Non vogliamo entrare nel merito dei servizi perché c’è il rischio di commettere errori o scrivere inesattezze. Piuttosto si può entrare nel merito del comportamento umano e su quello bisogna farlo eccome, perché le persone che manifestano un bisogno meritano di essere ascoltate, specie se si tratta del rapporto paziente-medico.
E la segnalazione che arriva da una lettrice del Telesino apre uno squarcio su cosa non deve accadere quando ci si trova in una condizione di manifesta sintomatologia che desta preoccupazione. Quante volte si è sentito parlare di persone che si sono presentate in ospedali o pronto soccorso con problematiche varie che sono state derubricate a piccolezze e alla fine così non era. Ecco, cose del genere vanno evitate, almeno l’ascolto è doveroso.
La storia ha un’area ben precisa, la Valle Telesina, luogo nel quale sorge la struttura in cui si è verificato il fatto spiacevole che ha destabilizzato tanto la persona che ha chiesto aiuto nella tarda serata di ieri. Un forte mal di testa, pressione molto bassa e tanta paura per questa ragazza che ha deciso di ricorrere alla cura dell’ospedale, ma ciò che si è trovato di fronte è stato un muro, poco ascolto e minimizzazione del problema.
“Una reazione che ha scioccato me e la persona che mi ha accompagnato – così inizia il racconto. Non ho trovato comprensione da parte del medico che mi ha accolto, né tanto meno la voglia di ascoltarmi per darmi dei consigli su come affrontare una questione che mi stava mettendo molta ansia, visto che stava perdurando nel tempo. Tono di voce davvero molto alto, scocciato, tanto da decidere di non poter accettare un comportamento del genere e andare via. E non parlo di un ricovero nella struttura, ma almeno provare a vedere di che si trattava, rincuorarmi, prendere informazioni o trovare una soluzione da adottare. Questo medico ha insistito con l’impossibilità di fare una radiografia ma non l’avevo neanche chiesta”.

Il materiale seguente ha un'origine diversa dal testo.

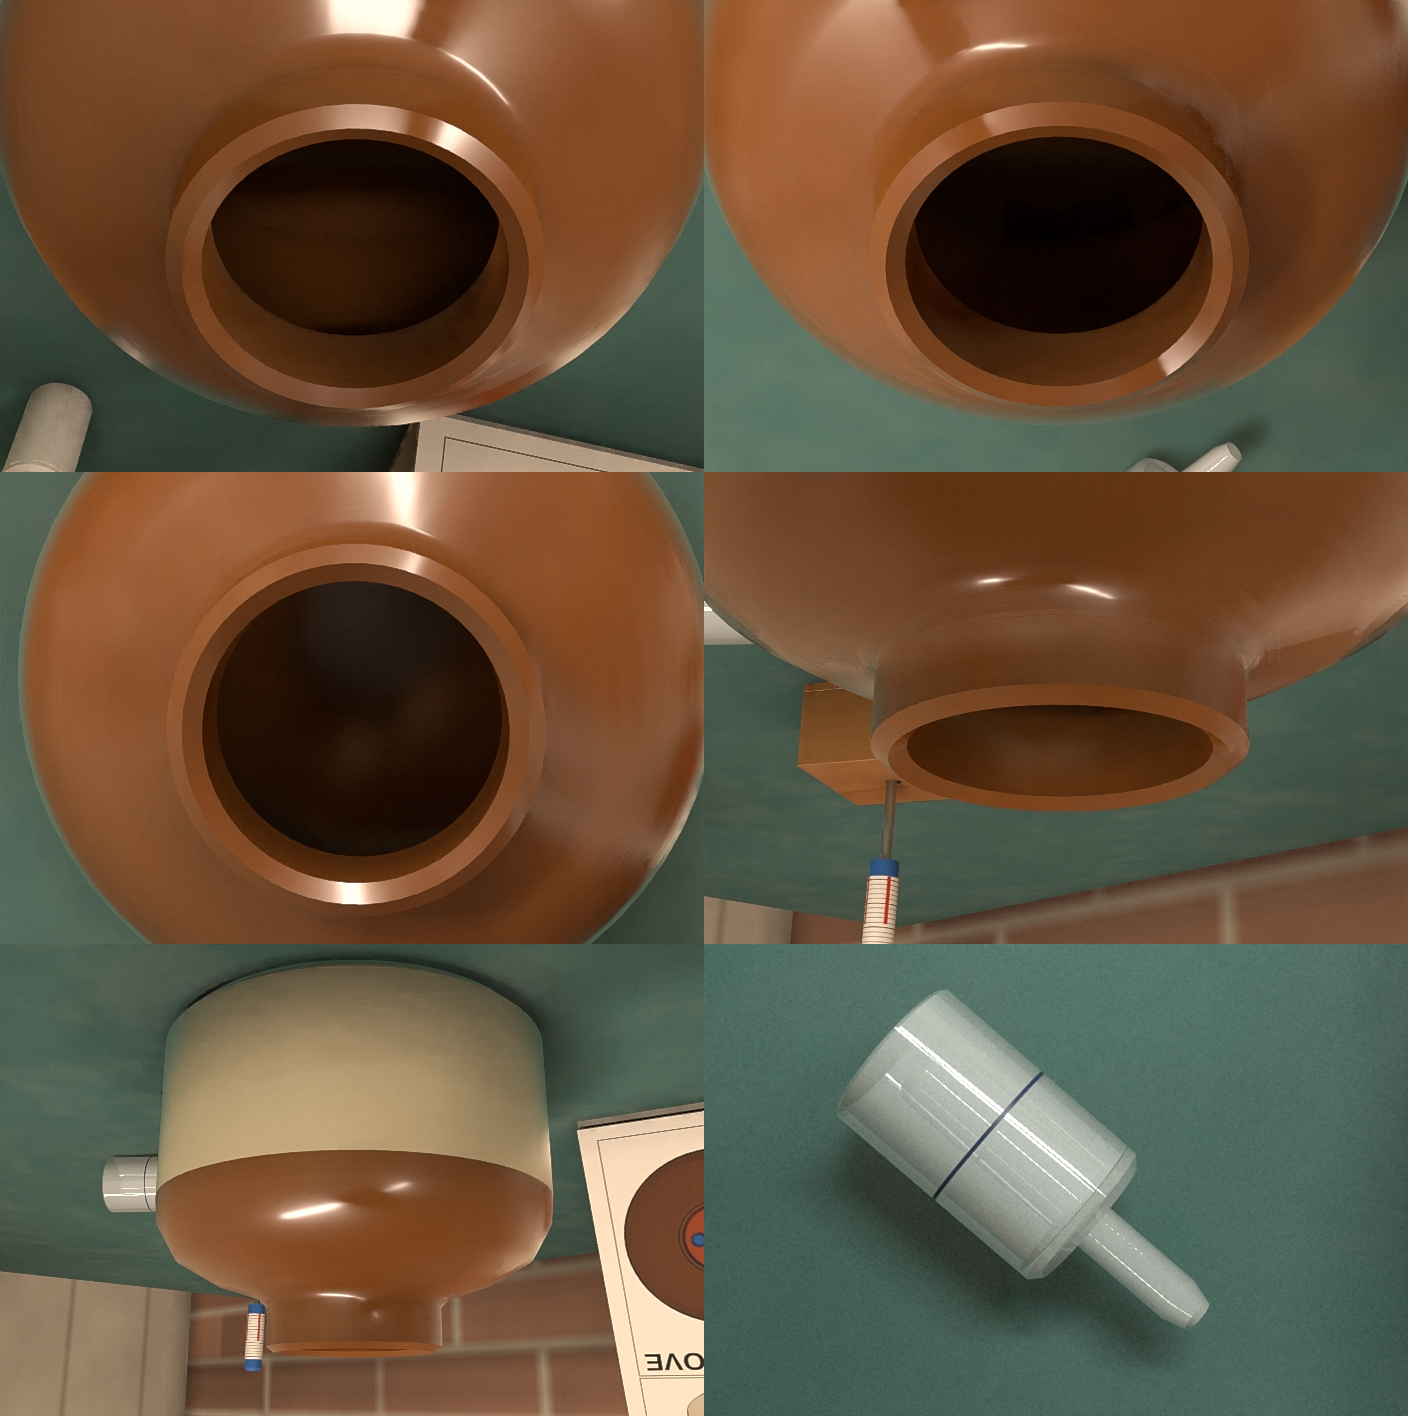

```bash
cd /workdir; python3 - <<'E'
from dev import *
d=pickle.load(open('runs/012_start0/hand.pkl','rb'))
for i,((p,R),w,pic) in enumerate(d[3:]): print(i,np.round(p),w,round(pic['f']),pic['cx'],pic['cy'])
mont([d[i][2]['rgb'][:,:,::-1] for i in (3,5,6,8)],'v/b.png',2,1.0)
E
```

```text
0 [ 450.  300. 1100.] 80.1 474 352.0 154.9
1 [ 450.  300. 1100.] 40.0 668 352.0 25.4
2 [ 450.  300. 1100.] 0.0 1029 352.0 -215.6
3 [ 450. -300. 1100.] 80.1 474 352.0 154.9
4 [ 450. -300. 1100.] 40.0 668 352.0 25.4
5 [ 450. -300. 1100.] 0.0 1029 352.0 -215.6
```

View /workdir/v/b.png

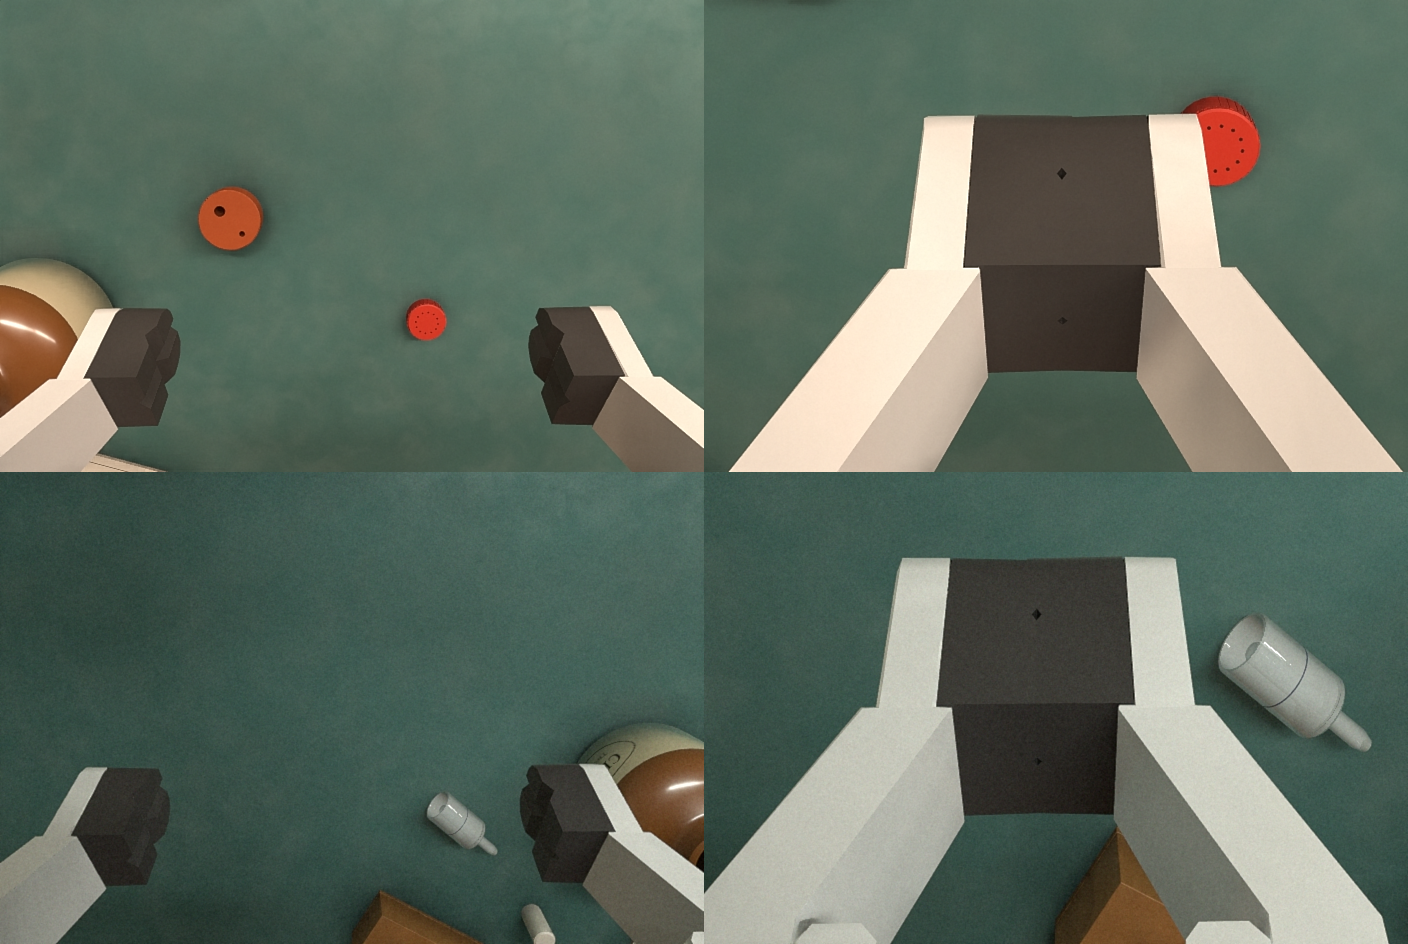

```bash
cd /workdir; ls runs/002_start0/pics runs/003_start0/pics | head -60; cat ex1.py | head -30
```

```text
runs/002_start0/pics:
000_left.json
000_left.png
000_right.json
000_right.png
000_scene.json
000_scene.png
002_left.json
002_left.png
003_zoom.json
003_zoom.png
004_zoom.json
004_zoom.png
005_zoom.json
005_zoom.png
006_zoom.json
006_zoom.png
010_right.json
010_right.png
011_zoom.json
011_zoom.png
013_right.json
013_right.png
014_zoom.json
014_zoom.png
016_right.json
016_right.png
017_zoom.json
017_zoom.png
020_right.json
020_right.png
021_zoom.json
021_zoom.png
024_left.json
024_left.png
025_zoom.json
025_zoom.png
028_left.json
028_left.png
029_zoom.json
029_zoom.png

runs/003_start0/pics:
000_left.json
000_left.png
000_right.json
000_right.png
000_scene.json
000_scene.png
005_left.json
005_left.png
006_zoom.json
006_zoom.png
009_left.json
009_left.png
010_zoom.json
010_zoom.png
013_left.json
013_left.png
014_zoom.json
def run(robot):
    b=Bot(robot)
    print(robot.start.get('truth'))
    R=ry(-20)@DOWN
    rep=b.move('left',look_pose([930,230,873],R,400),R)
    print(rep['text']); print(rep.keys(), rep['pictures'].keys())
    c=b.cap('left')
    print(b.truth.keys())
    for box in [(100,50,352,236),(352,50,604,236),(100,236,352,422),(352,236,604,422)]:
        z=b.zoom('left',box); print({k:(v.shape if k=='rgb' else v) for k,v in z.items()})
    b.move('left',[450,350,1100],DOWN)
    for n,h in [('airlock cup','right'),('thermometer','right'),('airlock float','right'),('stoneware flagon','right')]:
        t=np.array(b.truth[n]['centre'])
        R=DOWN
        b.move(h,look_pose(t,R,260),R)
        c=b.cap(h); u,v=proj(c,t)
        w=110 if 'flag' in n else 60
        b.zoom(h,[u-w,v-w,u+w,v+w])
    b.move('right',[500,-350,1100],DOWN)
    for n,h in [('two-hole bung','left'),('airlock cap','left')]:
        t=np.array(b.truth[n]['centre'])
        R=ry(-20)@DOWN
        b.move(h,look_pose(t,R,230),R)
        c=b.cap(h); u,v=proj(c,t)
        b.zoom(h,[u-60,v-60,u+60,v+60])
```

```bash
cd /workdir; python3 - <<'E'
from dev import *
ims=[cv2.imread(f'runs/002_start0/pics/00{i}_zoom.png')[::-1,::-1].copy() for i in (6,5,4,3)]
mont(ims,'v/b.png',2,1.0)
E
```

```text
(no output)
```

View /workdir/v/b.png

Un comportamento che ha costretto la paziente ad allontanarsi, “scusandomi anche per il disturbo” e trovare una soluzione alternativa, anche perché il malessere non passava e la preoccupazione neanche.
“Sono andata, poi, in un’altra struttura sempre in Valle Telesina, a Cerreto per la precisione – continua il racconto – e lì mi hanno accolto, ascoltato e si sono preoccupati almeno. Non hanno avuto problemi nel mettersi a disposizione con un prelievo di sangue ed elettrocardiogramma. Insomma, mi hanno rassicurata e soprattutto hanno individuato una cura per affrontare il problema. Non voglio essere polemica, sicuramente so che ingolfare gli ospedali per dei mal di testa non è cosa da fare, ma qui è mancata proprio la disponibilità e l’ascolto. Bastava dirmi cosa fare, con un tono diverso e sarei andata via seguendo il consiglio. Invece ho trovato un atteggiamento molto aggressivo nel parlarmi”.
Ragionevole come conclusione, dal Covid e con l’introduzione dei codici, si è deciso di snellire le pratiche sanitarie per non ingolfare gli ospedali in affanno, spesso per problemi piccoli. Ma, in questo caso, non si entra nel merito di ciò che può fare un ospedale, quello è un altro discorso e sarebbe ben più ampio.
Qui si parla di umanità e di ascolto, perché la cura non passa solo per la risoluzione del problema, passa anche per l’accoglienza e per la rassicurazione e consigli su come agire per persone che, a torto o a ragione, di fronte a un problema fisico, perdono lucidità e si fanno attanagliare dalla paura. Ecco, anche questa è cura del paziente.